The Last Station wasn’t as grand as the subway stop at the Royal Crypts, but it was a million times better maintained. The high, heaving arches were washed clean of dust and ash. The illustrious mosaics on the ceilings and walls were still bright and resplendent, their winged knights, fallen angels, and gingerbread churches all detailed in eye-popping color.
The platform was made of clean, polished marble, and the subway tracks still held their spit-shined gleam. There was a junked subway car on the train tracks completely blocking the subway tunnel in one direction. The other remained clear.
“Where does it go?” I said. My words reverberated back to me through the curtain of shadows. I pulled my weight off my toes at the last second before I lost balance, avoiding an embarrassing spill off the edge of the platform.
“That is the way to Salt Town,” Queen Rat said, pointing down the empty tunnel with her thumb. Ges
turing back toward the blockade, she said, “That way goes back to the ruins. Unfortunately, this little checkpoint is rather weak. If the enemy ever truly learned where we are, it would be very easy to overrun us. That is also the reason why this entire station, which I hope you’ve realized is a strategic choke point, is wired with explosives at every juncture.
“We can collapse the whole place at a moment’s notice. Doing so wouldn’t protect our own necks, of course, but it might give the people of Salt Town a chance to escape. To where, I have no idea. It’s a last resort. But we are living in a time of last resorts. If this place is ever attacked, my life, and the lives of my Vermin will be forfeit.”
“I’m guessing Salt Town is somewhere pretty important,” I said.
Queen Rat gave me a look like she wanted to push me off the platform. “It’s the last major human settlement in the Burrow. All others have been emptied or destroyed by the Crippled King.”
“Why?” Zaea said.
“We’re at war,” Queen Rat said. “We always have been. We always will be. Our scouts found a village only last week where the home fires were still warm, the kettles still whistling. The people vanished as if everyone up and decided to drop what they were doing and leave.”
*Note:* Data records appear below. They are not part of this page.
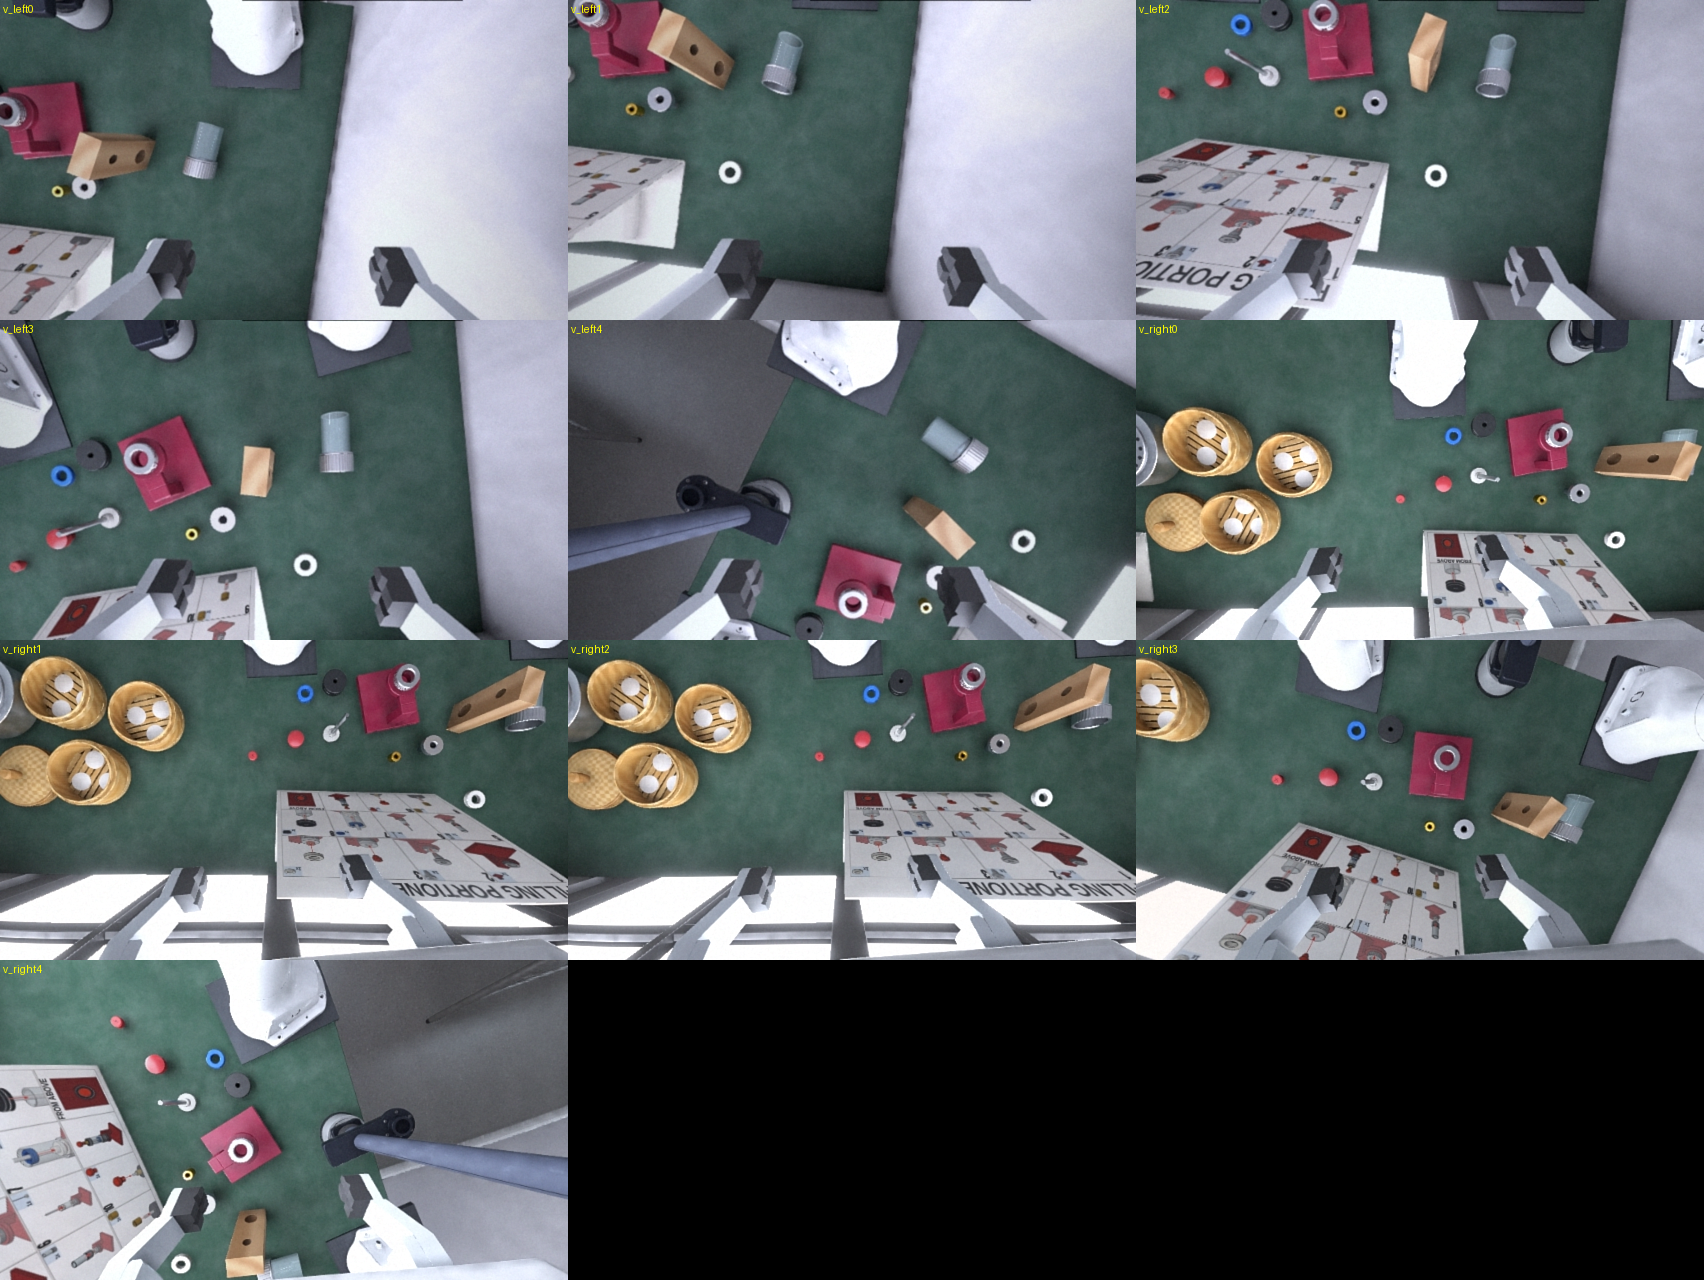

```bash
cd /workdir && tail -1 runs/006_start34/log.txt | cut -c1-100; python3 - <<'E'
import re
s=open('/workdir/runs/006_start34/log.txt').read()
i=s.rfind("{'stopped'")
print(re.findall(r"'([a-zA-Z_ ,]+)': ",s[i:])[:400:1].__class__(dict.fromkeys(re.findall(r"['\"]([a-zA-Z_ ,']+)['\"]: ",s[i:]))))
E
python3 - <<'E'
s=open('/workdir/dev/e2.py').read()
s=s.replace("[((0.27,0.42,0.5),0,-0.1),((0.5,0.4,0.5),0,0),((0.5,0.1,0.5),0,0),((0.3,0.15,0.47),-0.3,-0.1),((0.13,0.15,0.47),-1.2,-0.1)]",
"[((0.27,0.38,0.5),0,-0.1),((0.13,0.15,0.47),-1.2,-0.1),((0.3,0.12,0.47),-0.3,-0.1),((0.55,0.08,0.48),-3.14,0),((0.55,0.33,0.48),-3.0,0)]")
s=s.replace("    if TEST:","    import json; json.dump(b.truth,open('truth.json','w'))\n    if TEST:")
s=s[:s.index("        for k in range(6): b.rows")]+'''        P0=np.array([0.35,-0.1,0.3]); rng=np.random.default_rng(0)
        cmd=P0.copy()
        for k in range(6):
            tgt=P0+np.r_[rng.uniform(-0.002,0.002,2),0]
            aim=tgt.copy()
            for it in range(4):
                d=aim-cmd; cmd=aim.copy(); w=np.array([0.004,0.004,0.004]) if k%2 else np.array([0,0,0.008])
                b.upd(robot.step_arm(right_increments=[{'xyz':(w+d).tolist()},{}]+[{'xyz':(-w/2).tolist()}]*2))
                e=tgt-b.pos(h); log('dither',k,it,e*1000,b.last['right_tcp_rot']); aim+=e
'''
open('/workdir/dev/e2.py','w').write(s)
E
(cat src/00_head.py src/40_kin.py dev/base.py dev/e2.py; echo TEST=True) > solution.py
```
“Where did he take them?” I said.
“Our information is admittedly limited,” Queen Rat said. “There are records of settlements and villages in decades past being wiped out by disease, or poison in their food or water supply. But for the last several years, the Amber City has been ramping up the raids and taking more prisoners alive. We don’t know why.”
“But Zaea and I are supposed to find out?” I said.
Queen Rat smiled so wide the fillings on her back molars bled orange in the torchlight. “I only intend to make you an offer. Whether or not you take it is up to you. Now, let’s not waste more time here. There’s plenty more I wish to show you.”